Member of the Legislative Assembly of Alberta
- In office June 29, 1955 – June 18, 1959
- Preceded by: Peter Chaba
- Succeeded by: John Dubetz
- Constituency: Redwater

Personal details
- Born: March 2, 1924 Alberta, Canada
- Died: May 1, 2018 (aged 94) Edmonton, Alberta, Canada
- Party: Liberal
- Spouse: Sophie
- Children: four
- Occupation: politician

= Alfred Macyk =

Canadian politician (1924–2018)

Alfred Macyk (March 2, 1924 – May 1, 2018) was a provincial politician from Alberta, Canada.
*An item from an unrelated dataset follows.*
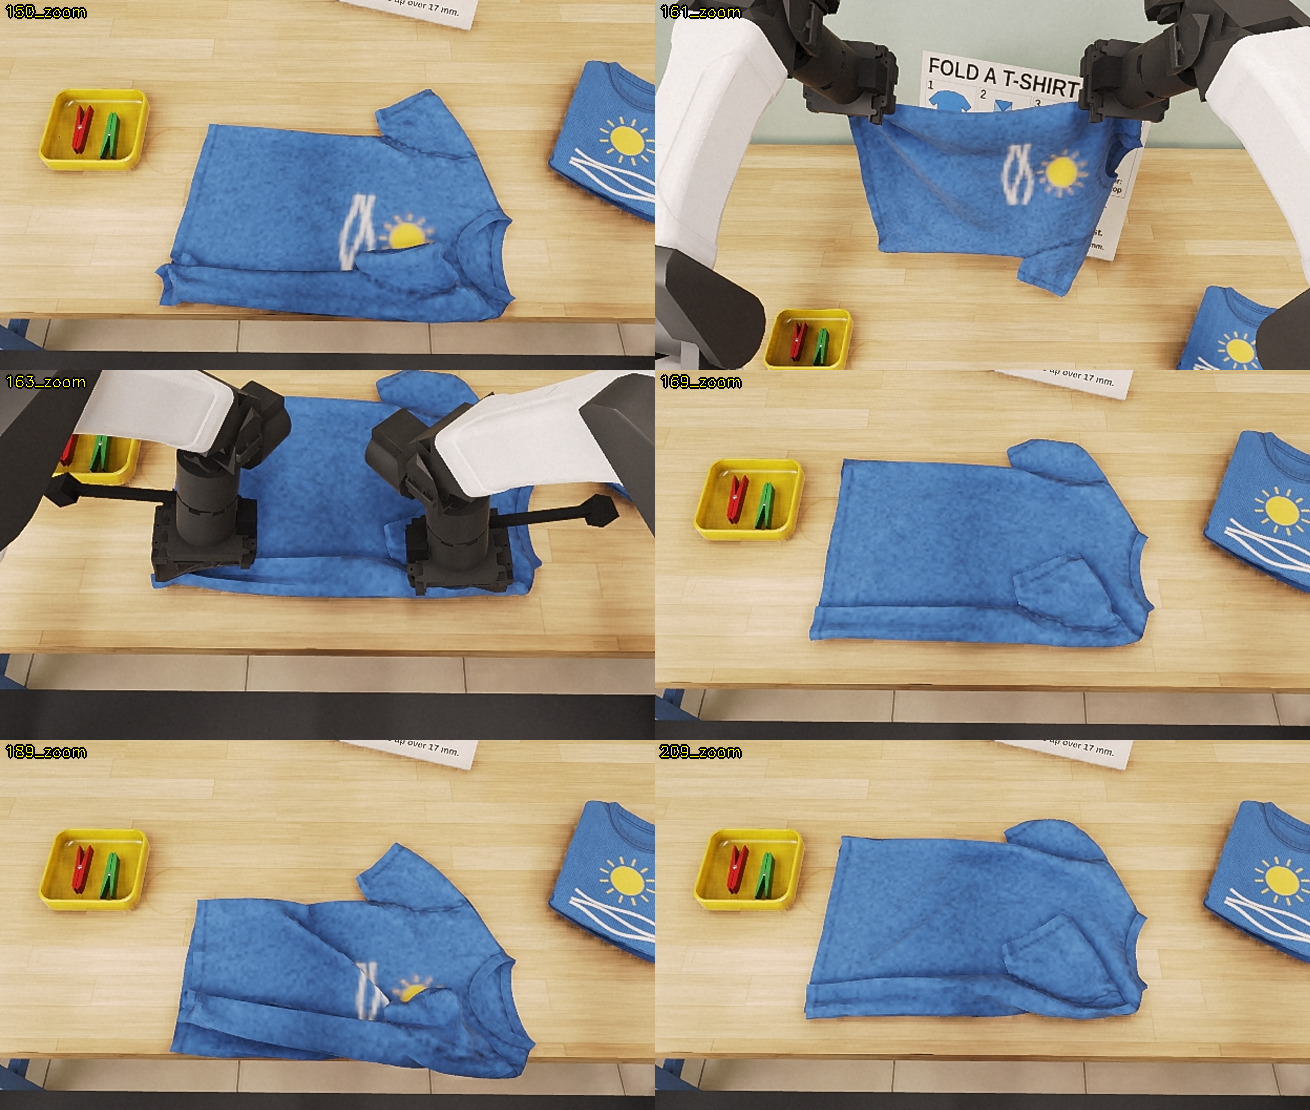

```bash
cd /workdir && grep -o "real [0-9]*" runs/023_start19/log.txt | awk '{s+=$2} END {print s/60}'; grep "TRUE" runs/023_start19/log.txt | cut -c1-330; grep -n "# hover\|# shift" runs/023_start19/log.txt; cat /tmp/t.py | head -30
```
He served as a member of the Legislative Assembly of Alberta from 1955 to 1959 sitting with the Liberal caucus in opposition.

==Political career==
Macyk ran for a seat to the Alberta Legislature as a Liberal candidate in the electoral district of Redwater in the 1955 Alberta general election. He defeated incumbent MLA Peter Chaba on the third vote count to win the four way race and pickup the seat for his party.

Macyk ran for a second term in office in the 1959 Alberta general election. He was handily defeated by Social Credit candidate John Dubetz finishing second ahead of Progressive Conservative candidate Martha Bielish in the three way race. He died on May 1, 2018.